L'editoriale

Il socialista basilese Beat Jans al posto del dimissionario Alain Berset e riconferma per gli altri sei membri in carica che sollecitavano un nuovo mandato. Dunque nessuno scossone e strada sbarrata alle ambizioni (peraltro velleitarie) dei Verdi di diventare forza di governo a scapito del Partito liberale-radicale (oggettivamente sovrarappresentato rispetto al suo peso elettorale). È l’esito, non scontato ma prevedibile, dell’elezione generale del Consiglio federale di mercoledì da parte dell’Assemblea federale, in cui hanno dominato i giochi di potere tra i partiti di governo.

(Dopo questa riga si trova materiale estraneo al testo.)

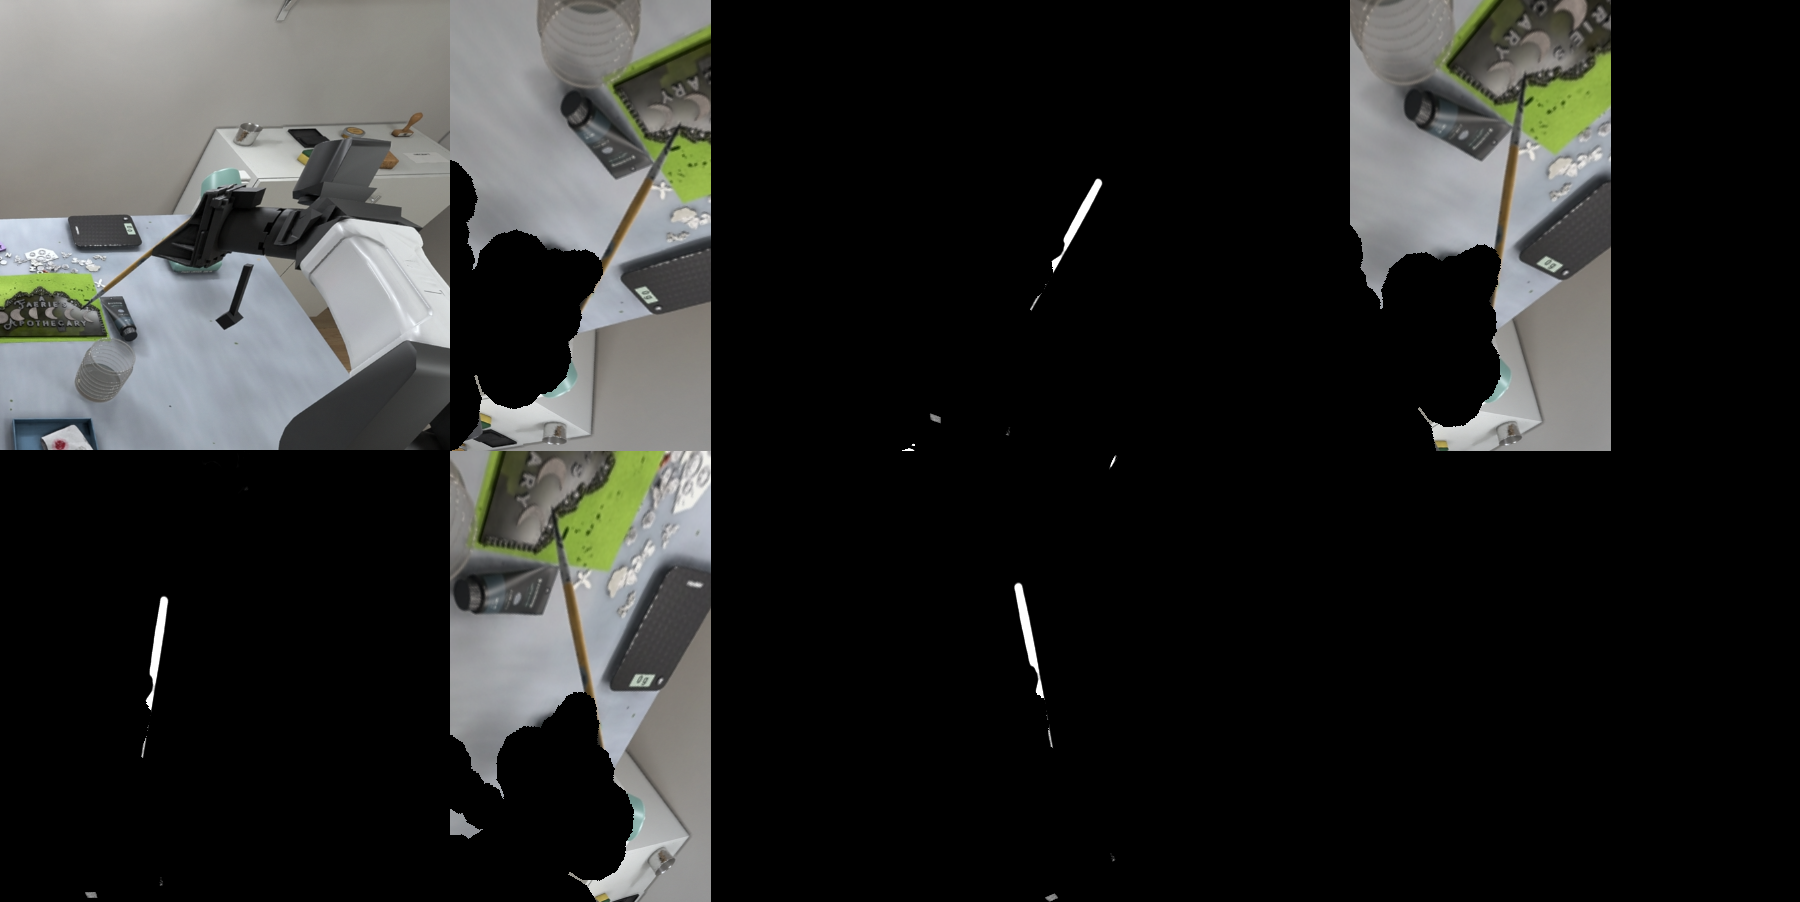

Giochi che tendenzialmente premiano il centrodestra, che mantiene la sua maggioranza e i suoi uomini nell’esecutivo, tutti rieletti in modo più o meno brillante (compreso il ticinese Ignazio Cassis, nonostante i tanti giudizi critici sul suo operato), che ha eletto il candidato socialista (apparentemente) più incline al compromesso ed è anche riuscito a creare una spaccatura a sinistra: con il gruppo socialista che ha negato il sostegno al candidato ecologista Gerhard Andrey nel nome di un “patto” con gli altri partiti di governo per la riconferma di tutti gli uscenti in cambio dell’impegno dell’altra parte a scegliere quale successore di Berset uno dei due candidati ufficiali. Come poi è effettivamente andata con l’elezione di Jans, anche se la destra non si è astenuta dalla provocazione, votando fino all’ultimo per lo zurighese (non candidato) Daniel Jositsch, che a sua volta non si è sottratto a un comportamento arrogante nei confronti del suo partito rifiutandosi di uscire dalla corsa dopo il primo o il secondo turno di elezione. Col risultato di essersi piazzato al secondo posto lasciandosi dietro il candidato ufficiale Jon Pult, vittima sacrificale della scelta del professore zurighese di anteporre, ancora una volta, le ambizioni personali agli interessi del partito.

 

Ma questi screzi dentro e tra le forze politiche, che non mancheranno di avere strascichi, sono ininfluenti per gli interessi generali delle cittadine e dei cittadini, che necessitano di risposte e soluzioni a problemi contingenti e reali, che riguardano il lavoro, il salario, le pensioni, i diritti, l’ambiente.
Guardando alla composizione del rinnovato Consiglio federale (fotocopia di quello in carica) dominato da una maggioranza di destra è chiaro che esso non rappresenta gli interessi dei lavoratori e della maggioranza della popolazione.

 

Lo stesso Beat Jans, persona d’indiscutibile valore e caratura morale, di famiglia operaia, ecologista illuminato e con alle spalle una storia personale e politica di lotta a ogni forma di discriminazione, potrà incidere ben poco sulle scelte di fondo del Governo del paese. Come è stato per Berset e per la gran parte degli ex consiglieri federali socialisti.
Se, come prevedibile, riprenderà la responsabilità del Dipartimento degli Interni lasciato vacante da Berset, tra qualche settimana lo vedremo condurre la campagna contro l’iniziativa sindacale per l’introduzione di una 13esima rendita Avs, in votazione il 3 marzo prossimo.

 

E nei mesi successivi Jans si batterà contro l’iniziativa del suo stesso partito per porre un tetto ai premi dell’assicurazione malattie e in favore della revisione della Legge sulla previdenza professionale dei dolorosi tagli alle pensioni previsti nella stessa. Lo farà perché sarà suo dovere farlo, nel nome della democrazia di concordanza su cui poggia il nostro sistema di governo e che in queste circostanze riaccende l’eterno dibattito (che non vogliamo qui riaprire) sul senso e sull’utilità della partecipazione socialista a un esecutivo a maggioranza di destra. Al di là di questa questione, è ovvio che per reindirizzare le politiche della maggioranza borghese servono segnali forti da parte delle cittadine e dei cittadini. Come quello che auspichiamo venga dalle urne il prossimo 3 marzo per la concessione di una tredicesima mensilità Avs alle pensionate e ai pensionati di questo paese.